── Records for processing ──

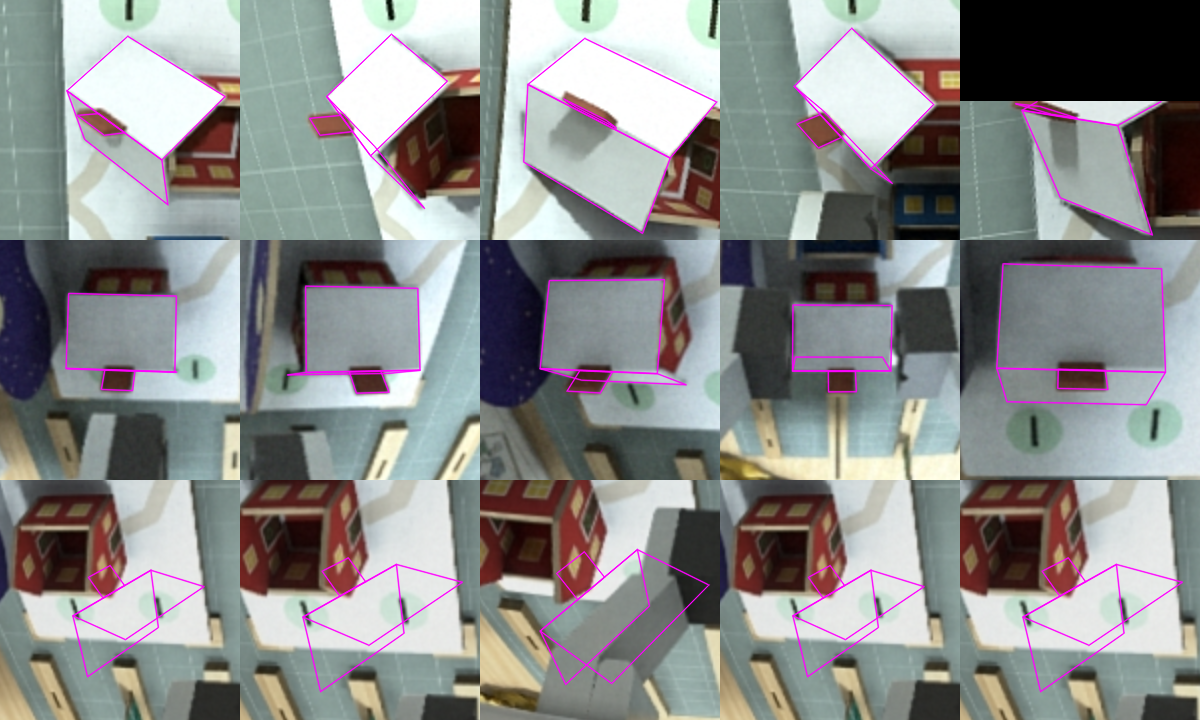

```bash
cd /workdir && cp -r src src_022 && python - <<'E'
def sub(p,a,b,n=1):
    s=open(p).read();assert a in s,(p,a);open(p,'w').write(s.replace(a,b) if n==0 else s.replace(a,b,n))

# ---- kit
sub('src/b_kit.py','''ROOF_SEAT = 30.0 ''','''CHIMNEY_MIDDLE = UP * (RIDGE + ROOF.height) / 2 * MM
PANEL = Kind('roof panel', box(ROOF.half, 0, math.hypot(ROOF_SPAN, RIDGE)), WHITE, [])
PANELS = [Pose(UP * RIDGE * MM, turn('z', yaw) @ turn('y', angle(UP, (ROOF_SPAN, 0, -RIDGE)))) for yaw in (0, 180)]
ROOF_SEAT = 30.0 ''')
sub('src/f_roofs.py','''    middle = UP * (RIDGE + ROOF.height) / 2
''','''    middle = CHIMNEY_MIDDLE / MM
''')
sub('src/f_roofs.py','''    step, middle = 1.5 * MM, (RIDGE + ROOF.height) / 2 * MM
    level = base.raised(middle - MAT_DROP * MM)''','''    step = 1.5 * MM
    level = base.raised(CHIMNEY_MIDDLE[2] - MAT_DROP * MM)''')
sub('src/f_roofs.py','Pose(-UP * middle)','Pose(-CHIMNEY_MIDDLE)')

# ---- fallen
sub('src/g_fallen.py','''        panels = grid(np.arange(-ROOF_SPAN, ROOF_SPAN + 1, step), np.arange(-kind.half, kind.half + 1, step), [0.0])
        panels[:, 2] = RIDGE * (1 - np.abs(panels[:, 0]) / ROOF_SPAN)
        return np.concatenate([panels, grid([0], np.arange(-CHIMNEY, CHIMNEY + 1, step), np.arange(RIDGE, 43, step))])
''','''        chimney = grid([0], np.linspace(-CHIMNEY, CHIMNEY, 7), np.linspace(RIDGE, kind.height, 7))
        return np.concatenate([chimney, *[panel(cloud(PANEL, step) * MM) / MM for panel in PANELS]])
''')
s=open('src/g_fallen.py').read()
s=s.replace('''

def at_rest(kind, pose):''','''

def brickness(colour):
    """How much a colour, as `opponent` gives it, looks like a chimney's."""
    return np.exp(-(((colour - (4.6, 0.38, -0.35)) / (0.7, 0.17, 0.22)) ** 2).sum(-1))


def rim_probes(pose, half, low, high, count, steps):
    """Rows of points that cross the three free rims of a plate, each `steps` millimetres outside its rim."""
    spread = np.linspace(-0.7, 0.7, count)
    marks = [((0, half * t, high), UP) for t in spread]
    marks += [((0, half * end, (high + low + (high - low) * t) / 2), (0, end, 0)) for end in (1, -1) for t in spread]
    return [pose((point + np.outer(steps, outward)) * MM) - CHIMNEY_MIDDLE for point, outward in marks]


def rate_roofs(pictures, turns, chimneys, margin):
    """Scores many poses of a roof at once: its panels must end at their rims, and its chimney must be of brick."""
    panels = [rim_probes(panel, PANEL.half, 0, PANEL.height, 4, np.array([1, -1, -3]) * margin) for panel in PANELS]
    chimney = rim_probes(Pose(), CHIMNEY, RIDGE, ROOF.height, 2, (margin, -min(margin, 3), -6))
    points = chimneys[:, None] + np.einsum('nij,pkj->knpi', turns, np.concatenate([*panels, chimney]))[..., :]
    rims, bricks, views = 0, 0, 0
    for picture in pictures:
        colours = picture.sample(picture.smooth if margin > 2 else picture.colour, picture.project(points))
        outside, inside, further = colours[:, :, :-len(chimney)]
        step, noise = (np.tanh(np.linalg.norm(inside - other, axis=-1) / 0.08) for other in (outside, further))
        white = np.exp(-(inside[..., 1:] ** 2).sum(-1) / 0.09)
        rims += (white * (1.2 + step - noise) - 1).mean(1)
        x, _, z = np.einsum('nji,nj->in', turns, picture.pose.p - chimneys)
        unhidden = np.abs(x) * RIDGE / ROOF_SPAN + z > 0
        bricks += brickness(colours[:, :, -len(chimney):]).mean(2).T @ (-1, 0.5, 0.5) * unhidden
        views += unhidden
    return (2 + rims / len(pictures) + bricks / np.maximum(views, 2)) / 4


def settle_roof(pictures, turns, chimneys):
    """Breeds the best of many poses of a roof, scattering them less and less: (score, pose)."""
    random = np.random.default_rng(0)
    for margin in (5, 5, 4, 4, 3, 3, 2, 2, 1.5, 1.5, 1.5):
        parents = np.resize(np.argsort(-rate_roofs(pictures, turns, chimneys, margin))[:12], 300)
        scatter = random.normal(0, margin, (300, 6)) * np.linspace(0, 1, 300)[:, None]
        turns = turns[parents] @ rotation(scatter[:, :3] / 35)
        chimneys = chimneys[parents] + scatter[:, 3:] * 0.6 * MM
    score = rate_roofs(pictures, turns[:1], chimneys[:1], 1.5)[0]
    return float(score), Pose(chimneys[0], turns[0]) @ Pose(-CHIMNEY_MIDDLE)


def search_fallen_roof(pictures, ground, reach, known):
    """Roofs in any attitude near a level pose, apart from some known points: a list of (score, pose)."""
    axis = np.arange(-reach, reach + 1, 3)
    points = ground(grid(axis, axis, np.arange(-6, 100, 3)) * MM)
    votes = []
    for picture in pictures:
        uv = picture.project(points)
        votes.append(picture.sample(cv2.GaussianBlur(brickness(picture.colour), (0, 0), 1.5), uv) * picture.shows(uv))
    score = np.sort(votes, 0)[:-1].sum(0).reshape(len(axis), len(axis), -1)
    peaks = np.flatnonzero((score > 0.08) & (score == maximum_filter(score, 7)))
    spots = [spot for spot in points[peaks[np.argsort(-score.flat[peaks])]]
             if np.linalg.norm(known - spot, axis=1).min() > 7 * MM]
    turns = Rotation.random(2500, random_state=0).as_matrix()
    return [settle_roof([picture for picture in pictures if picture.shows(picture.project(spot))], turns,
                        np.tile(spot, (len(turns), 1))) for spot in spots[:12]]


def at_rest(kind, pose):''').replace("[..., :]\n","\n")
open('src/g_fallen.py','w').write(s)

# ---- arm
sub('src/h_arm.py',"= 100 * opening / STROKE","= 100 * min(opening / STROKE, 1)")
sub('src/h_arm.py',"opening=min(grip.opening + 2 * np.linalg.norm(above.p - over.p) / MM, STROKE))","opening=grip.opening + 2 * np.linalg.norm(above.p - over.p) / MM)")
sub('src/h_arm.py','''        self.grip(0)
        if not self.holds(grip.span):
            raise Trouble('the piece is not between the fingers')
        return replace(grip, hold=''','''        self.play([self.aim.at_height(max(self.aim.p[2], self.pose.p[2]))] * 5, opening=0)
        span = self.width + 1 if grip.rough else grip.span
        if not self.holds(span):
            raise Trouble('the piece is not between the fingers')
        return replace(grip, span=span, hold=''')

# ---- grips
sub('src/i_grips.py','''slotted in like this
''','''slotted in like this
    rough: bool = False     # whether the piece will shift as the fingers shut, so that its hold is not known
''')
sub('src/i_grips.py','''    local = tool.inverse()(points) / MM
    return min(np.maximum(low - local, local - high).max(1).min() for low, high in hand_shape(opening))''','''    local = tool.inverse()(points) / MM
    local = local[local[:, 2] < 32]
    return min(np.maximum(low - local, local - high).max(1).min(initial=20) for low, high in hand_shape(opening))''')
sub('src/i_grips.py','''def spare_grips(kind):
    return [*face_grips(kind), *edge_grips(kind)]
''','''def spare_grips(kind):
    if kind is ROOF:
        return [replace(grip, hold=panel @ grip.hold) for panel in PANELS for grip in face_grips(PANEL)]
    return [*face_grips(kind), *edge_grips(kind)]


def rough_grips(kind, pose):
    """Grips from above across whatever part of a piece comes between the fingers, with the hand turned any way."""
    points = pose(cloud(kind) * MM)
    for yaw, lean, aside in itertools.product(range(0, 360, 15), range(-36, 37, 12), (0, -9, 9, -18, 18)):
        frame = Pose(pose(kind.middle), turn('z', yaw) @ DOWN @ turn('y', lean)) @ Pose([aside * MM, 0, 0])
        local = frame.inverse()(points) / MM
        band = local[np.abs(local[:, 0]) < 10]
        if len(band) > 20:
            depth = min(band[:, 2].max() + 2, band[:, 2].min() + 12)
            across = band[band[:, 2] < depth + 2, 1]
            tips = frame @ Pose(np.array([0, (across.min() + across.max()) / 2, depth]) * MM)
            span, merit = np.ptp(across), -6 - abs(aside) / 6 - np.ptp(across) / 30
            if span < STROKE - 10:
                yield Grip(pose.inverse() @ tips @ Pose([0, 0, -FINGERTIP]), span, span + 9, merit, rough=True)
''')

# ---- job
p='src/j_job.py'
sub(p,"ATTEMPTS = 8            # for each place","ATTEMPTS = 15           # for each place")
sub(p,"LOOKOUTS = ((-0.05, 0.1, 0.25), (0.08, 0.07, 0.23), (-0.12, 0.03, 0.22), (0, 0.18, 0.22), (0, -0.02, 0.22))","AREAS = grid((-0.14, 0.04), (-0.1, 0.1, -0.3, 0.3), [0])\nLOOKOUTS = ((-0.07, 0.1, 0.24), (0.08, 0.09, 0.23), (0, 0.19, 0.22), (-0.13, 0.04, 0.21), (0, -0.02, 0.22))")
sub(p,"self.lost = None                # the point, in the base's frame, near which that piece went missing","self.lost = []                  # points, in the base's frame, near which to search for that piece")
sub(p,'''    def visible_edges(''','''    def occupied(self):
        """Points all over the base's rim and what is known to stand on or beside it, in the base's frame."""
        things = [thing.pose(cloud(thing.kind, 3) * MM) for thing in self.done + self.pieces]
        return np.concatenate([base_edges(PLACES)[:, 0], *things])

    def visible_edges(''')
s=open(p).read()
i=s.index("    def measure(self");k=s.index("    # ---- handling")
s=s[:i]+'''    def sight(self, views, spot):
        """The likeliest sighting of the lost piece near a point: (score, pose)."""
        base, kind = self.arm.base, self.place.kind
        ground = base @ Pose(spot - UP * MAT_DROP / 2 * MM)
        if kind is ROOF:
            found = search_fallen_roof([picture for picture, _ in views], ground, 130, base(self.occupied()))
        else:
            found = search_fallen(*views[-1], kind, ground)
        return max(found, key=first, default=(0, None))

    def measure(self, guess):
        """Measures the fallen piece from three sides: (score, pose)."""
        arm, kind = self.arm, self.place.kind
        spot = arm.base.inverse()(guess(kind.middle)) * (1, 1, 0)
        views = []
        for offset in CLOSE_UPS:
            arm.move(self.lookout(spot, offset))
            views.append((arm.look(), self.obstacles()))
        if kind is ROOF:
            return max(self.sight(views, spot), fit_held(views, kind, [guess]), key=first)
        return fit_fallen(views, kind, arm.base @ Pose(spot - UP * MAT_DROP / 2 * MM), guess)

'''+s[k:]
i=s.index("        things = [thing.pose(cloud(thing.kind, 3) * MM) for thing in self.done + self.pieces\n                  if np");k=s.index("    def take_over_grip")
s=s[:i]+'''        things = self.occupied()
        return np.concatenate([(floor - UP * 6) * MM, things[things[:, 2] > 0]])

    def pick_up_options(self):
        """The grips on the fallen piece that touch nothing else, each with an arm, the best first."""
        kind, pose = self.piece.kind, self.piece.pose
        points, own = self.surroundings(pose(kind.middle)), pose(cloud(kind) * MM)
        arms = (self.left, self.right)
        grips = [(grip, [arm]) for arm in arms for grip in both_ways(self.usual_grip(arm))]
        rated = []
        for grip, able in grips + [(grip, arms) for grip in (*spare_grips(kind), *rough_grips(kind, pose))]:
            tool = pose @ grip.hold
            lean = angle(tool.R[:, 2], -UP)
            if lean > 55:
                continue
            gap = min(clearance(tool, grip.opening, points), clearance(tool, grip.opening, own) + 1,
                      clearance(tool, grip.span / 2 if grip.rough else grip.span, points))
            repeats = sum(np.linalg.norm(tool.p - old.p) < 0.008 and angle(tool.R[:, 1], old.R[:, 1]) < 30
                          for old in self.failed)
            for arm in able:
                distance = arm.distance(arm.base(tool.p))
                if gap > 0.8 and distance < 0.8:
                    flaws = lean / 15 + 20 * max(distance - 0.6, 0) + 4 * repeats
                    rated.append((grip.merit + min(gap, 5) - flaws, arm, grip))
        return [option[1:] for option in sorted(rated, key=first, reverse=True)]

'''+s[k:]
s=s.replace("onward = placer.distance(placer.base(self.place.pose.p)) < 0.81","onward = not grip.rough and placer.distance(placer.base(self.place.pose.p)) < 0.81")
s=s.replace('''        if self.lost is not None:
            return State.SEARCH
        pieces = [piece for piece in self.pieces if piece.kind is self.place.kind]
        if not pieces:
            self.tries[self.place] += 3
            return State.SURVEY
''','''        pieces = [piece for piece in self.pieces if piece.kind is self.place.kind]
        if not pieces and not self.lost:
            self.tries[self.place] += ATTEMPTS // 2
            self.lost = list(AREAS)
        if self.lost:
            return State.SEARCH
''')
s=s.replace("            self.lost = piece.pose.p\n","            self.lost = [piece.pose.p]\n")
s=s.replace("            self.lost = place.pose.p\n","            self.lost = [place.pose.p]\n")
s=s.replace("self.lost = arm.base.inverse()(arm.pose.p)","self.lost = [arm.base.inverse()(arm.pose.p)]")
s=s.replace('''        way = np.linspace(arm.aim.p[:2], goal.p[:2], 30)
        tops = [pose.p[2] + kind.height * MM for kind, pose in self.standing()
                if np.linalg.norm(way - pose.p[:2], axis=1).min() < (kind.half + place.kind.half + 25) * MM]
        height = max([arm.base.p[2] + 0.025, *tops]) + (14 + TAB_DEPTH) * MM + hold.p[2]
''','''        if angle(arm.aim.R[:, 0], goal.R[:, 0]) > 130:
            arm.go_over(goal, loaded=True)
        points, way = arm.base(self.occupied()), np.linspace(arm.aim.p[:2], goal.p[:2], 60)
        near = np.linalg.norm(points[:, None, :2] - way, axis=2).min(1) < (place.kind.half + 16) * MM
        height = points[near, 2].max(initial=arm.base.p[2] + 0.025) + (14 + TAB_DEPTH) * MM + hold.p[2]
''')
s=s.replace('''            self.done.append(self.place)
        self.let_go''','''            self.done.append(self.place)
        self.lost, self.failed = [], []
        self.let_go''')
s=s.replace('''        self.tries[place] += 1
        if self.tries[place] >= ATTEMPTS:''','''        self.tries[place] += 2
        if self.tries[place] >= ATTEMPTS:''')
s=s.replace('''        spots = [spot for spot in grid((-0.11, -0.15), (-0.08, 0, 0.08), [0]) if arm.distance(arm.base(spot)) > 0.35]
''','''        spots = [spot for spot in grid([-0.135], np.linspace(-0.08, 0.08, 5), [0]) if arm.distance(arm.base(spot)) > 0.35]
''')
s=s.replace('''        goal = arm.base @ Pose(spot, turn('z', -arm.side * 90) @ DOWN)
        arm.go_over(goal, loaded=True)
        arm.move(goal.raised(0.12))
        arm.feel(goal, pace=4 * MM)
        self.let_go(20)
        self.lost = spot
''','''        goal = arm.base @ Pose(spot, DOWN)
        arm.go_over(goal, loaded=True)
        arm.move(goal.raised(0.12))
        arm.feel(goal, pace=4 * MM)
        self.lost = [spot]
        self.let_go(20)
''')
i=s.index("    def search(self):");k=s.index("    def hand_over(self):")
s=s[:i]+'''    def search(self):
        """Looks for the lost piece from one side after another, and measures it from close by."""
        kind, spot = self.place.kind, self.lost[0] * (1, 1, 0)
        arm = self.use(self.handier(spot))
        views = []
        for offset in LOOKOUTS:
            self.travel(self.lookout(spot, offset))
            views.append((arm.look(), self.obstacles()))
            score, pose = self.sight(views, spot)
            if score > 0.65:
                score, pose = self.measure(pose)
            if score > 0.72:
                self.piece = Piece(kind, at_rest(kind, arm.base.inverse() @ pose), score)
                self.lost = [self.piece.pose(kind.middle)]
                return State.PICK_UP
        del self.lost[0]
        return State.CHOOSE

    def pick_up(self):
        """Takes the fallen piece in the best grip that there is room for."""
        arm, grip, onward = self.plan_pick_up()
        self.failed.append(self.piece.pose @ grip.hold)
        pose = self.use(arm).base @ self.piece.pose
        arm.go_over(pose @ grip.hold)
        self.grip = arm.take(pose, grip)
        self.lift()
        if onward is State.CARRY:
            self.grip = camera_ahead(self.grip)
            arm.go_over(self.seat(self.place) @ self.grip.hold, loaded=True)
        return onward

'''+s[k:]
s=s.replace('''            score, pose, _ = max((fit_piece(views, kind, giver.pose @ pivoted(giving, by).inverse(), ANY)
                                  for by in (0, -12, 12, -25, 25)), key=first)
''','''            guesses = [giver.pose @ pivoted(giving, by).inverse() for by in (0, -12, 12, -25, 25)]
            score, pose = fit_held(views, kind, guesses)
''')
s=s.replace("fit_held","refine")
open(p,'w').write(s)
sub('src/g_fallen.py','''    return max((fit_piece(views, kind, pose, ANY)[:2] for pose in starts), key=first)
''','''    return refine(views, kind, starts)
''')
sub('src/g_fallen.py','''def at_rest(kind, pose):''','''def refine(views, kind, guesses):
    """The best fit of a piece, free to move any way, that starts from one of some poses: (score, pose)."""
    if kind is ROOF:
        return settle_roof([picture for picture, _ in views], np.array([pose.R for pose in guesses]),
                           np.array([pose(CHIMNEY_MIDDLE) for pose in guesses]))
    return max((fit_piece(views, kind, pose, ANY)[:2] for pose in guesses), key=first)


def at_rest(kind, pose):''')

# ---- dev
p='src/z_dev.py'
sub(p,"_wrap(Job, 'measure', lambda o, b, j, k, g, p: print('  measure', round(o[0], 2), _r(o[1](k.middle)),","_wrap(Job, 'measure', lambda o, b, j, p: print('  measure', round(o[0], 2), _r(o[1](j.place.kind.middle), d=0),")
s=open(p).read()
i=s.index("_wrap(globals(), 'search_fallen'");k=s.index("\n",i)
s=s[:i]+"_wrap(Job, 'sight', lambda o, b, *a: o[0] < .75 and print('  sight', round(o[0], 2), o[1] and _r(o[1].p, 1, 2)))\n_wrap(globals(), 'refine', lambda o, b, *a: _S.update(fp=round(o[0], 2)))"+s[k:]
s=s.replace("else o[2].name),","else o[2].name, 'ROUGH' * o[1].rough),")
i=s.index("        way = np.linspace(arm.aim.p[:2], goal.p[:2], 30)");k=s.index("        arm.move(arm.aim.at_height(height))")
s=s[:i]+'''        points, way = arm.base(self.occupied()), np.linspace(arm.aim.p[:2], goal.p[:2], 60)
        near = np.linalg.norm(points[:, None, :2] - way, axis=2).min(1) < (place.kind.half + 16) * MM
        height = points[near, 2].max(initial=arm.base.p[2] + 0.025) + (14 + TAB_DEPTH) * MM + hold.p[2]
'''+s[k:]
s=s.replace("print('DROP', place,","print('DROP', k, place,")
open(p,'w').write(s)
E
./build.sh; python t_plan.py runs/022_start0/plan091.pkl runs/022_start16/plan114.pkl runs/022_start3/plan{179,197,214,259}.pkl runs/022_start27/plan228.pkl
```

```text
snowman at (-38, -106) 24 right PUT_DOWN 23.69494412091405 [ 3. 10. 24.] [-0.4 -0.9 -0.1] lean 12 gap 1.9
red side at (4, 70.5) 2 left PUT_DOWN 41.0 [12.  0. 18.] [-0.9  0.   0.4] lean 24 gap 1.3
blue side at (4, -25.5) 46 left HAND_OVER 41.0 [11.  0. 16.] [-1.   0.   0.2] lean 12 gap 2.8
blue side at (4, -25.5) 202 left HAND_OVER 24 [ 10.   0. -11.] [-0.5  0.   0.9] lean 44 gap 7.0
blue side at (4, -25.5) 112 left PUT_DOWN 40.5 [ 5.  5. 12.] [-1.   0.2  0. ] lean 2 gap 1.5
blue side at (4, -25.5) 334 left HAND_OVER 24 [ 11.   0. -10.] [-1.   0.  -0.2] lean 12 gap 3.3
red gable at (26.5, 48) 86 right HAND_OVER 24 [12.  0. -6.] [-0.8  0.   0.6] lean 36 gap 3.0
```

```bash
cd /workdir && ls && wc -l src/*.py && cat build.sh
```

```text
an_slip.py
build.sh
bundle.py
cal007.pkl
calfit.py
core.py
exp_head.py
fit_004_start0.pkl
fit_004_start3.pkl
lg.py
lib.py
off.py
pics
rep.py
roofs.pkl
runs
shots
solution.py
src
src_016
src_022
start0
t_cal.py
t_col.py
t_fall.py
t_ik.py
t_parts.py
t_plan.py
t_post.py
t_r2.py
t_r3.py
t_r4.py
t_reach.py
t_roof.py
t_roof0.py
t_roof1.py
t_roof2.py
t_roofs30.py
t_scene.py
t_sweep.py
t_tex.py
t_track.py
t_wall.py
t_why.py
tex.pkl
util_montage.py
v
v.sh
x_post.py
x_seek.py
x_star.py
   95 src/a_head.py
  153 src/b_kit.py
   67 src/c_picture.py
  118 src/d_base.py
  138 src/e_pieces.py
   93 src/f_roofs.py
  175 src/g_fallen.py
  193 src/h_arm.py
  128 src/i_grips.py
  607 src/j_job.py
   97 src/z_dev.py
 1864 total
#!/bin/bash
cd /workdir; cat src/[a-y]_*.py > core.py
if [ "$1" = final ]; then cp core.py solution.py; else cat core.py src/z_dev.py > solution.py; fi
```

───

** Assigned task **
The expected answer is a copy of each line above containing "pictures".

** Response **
def rate_roofs(pictures, turns, chimneys, margin):
    for picture in pictures:
    return (2 + rims / len(pictures) + bricks / np.maximum(views, 2)) / 4
def settle_roof(pictures, turns, chimneys):
        parents = np.resize(np.argsort(-rate_roofs(pictures, turns, chimneys, margin))[:12], 300)
    score = rate_roofs(pictures, turns[:1], chimneys[:1], 1.5)[0]
def search_fallen_roof(pictures, ground, reach, known):
    for picture in pictures:
    return [settle_roof([picture for picture in pictures if picture.shows(picture.project(spot))], turns,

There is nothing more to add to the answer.